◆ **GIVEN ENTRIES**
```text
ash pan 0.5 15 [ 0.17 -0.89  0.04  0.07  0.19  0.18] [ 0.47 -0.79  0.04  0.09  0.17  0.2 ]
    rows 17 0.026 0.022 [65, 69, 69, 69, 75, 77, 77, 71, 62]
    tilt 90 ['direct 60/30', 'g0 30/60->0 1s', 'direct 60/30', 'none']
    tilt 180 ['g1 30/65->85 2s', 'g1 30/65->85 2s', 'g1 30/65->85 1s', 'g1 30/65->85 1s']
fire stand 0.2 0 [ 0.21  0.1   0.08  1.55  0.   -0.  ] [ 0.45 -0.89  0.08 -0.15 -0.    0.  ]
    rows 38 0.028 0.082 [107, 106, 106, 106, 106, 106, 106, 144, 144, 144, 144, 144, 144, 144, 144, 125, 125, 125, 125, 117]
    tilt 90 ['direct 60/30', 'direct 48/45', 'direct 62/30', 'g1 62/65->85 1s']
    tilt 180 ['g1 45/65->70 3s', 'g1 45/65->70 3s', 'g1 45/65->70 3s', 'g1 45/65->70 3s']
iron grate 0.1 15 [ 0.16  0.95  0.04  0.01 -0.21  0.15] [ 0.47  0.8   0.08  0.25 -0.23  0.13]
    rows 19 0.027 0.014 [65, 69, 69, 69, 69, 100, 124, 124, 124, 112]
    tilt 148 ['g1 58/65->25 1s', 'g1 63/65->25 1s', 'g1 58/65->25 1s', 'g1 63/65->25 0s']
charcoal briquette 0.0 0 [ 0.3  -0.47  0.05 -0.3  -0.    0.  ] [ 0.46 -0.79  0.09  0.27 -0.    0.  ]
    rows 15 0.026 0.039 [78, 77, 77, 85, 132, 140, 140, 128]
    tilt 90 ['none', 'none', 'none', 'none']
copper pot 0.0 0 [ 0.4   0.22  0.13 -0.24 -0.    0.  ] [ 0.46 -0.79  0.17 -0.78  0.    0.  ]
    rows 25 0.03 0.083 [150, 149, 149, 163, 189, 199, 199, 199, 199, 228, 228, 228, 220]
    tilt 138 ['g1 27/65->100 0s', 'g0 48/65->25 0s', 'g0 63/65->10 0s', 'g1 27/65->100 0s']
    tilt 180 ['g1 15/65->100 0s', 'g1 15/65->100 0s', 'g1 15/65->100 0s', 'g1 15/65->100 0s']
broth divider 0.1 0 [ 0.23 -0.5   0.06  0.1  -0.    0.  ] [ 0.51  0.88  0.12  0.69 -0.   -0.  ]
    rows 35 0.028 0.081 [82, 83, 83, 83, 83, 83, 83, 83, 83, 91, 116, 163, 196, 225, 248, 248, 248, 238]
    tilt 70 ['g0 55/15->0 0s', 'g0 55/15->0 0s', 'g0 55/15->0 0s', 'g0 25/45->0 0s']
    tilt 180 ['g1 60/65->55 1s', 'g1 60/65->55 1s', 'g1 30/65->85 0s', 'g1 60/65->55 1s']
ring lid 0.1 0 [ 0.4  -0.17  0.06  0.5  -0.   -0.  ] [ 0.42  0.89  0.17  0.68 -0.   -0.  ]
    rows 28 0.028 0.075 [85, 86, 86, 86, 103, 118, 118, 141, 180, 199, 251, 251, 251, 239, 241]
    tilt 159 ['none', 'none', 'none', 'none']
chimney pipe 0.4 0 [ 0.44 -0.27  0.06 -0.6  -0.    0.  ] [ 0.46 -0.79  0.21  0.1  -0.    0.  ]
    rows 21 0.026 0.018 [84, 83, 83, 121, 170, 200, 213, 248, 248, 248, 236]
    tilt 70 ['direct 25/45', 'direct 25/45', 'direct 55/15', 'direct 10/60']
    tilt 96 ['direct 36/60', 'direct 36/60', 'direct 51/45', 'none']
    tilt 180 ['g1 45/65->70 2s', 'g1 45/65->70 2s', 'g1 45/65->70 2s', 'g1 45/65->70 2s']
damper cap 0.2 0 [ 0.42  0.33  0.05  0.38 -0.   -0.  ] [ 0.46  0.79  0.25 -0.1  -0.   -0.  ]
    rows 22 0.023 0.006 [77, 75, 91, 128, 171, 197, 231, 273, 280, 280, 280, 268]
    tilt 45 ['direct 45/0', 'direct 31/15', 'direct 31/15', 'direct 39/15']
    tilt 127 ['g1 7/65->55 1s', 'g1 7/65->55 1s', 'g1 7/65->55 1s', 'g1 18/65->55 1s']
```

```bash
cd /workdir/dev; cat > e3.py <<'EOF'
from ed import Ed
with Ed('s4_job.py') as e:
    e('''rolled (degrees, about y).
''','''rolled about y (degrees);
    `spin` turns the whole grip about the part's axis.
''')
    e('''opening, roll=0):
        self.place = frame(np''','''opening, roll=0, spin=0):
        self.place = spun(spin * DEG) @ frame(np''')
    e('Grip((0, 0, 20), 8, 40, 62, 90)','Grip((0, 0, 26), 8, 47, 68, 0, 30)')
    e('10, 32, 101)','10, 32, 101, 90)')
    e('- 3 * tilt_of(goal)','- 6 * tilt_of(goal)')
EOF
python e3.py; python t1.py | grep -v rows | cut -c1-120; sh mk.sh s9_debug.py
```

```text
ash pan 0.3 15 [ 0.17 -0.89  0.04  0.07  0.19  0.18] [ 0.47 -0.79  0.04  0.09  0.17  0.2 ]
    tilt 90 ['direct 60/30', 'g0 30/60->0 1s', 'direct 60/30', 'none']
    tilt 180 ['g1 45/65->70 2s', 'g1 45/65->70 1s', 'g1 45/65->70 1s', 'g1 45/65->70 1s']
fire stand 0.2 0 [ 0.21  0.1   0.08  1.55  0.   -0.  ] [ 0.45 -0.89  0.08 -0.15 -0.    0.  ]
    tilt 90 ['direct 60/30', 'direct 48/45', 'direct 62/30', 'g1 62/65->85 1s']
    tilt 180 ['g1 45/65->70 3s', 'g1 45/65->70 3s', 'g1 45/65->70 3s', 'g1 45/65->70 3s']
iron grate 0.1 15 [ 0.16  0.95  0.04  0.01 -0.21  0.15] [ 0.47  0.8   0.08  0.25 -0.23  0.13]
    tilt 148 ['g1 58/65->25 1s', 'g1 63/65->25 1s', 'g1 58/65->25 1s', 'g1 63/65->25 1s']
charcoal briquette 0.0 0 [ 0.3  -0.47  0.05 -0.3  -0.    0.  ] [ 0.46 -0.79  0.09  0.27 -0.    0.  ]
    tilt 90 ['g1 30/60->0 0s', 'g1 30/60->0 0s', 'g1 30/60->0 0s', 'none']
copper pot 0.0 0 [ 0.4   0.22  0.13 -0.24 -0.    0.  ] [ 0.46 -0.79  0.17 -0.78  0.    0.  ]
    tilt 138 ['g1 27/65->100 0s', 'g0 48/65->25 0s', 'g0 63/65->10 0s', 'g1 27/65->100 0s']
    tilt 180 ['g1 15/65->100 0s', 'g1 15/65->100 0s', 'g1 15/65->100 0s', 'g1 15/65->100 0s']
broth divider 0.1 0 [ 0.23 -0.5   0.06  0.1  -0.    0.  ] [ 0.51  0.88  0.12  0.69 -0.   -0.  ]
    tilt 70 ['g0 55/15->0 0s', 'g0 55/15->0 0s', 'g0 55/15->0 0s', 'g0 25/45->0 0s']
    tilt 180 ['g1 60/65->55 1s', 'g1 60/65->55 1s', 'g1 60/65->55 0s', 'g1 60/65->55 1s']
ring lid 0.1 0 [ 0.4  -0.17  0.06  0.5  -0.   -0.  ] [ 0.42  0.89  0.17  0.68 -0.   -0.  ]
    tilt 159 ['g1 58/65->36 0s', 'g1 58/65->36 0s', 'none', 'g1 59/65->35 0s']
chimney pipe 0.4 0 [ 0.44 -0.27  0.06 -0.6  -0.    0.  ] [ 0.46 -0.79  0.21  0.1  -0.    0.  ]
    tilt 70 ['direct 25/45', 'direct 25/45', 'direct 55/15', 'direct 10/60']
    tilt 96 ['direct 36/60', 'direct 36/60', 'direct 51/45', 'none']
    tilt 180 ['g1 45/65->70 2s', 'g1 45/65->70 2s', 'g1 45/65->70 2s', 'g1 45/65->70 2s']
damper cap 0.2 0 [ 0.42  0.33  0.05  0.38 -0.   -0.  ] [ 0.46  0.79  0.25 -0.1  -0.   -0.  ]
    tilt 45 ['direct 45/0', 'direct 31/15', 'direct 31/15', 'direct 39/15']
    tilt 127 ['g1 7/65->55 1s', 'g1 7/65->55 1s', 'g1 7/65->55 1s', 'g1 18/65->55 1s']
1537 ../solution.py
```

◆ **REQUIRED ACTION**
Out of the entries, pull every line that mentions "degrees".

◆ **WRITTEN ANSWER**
    e('''rolled (degrees, about y).
''','''rolled about y (degrees);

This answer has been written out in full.